Shift from the common "autocomplete at conversational scale" workflow, where engineers manually copy-paste AI outputs, to a more advanced "dual-agent architecture." This system uses specialized AI agents (Claude and Gemini) that operate against a shared, persistent "vault" of structured knowledge and a SQLite-based semantic memory, enabling cross-session continuity and collaborative problem-solving. The architecture enforces explicit knowledge ownership and structured protocols, allowing agents to inherit findings from each other and avoid redundant work.

read9 min views14 publishedMay 22, 2026

Author: Abhinav Pangaria Date: May 2026


Most engineers who describe themselves as β€œusing AI heavily” mean something narrower than that phrase implies.

They write a prompt, read the output, paste what looks right into their editor, fix what breaks, and repeat.

This is autocomplete at conversational scale.
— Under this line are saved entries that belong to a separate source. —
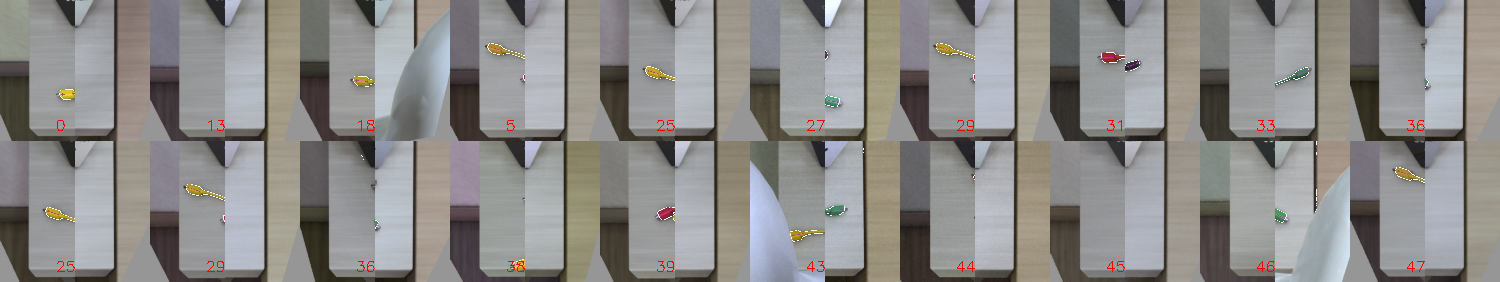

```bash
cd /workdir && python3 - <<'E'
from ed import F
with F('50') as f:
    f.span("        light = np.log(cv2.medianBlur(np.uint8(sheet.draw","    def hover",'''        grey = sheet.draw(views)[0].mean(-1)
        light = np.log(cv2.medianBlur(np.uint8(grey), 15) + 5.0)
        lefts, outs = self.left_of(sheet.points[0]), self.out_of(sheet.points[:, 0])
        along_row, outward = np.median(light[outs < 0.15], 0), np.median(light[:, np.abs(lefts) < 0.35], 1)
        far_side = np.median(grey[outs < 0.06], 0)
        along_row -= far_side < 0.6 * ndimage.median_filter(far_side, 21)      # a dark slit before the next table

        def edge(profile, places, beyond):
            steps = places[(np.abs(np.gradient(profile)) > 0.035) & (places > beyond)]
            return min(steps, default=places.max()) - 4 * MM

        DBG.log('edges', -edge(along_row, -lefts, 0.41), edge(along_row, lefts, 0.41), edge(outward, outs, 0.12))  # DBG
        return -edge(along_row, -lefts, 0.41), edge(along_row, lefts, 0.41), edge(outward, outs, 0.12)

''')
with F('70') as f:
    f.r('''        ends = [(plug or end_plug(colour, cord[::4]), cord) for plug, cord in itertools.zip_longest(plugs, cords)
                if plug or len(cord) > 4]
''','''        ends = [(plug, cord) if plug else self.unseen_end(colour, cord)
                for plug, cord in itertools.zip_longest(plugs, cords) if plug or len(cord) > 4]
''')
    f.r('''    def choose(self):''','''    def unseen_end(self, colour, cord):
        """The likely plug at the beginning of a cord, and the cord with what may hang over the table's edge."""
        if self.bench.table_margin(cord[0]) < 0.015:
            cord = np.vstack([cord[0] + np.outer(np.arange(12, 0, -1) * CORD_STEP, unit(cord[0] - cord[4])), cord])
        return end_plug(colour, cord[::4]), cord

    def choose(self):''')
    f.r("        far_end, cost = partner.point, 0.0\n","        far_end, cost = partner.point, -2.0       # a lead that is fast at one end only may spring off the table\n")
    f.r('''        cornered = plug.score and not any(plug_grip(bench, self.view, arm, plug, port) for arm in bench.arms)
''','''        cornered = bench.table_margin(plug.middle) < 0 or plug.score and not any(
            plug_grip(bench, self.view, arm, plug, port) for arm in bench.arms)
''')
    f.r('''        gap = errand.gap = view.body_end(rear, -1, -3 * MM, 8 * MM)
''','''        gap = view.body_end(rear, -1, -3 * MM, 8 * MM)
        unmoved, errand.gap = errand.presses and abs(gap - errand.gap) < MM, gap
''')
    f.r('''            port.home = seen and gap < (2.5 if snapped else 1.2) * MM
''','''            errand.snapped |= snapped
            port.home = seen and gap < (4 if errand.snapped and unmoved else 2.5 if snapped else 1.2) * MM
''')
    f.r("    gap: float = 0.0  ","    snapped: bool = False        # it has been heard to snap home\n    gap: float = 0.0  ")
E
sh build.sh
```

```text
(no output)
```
It is not a fundamentally different mode of working. It is the same lone-engineer workflow with a faster drafting tool in the loop.

The productivity ceiling of that pattern is real and arrives quickly. It appears when:

  • The problem exceeds one agent’s context window
  • A task requires sustained research alongside implementation
  • Decisions must persist beyond a single session
  • Cross-session continuity becomes necessary
  • Architecture understanding spans multiple domains simultaneously

What follows is a different operational model: a dual-agent architecture refined across 18 months of production projects and hackathons, where specialized AI systems operate against shared memory, structured protocols, and persistent knowledge infrastructure.


The architecture consists of four tightly integrated components:

Component Responsibility
Claude Code Implementation agent
Gemini CLI Research and long-context agent
Obsidian Vault Shared persistent knowledge substrate
agent-brain MCP Semantic memory and retrieval layer

These systems are not loosely coupled. They share state, communicate through explicit schemas, and maintain enforced role boundaries so each agent operates only within domains where it is structurally strongest.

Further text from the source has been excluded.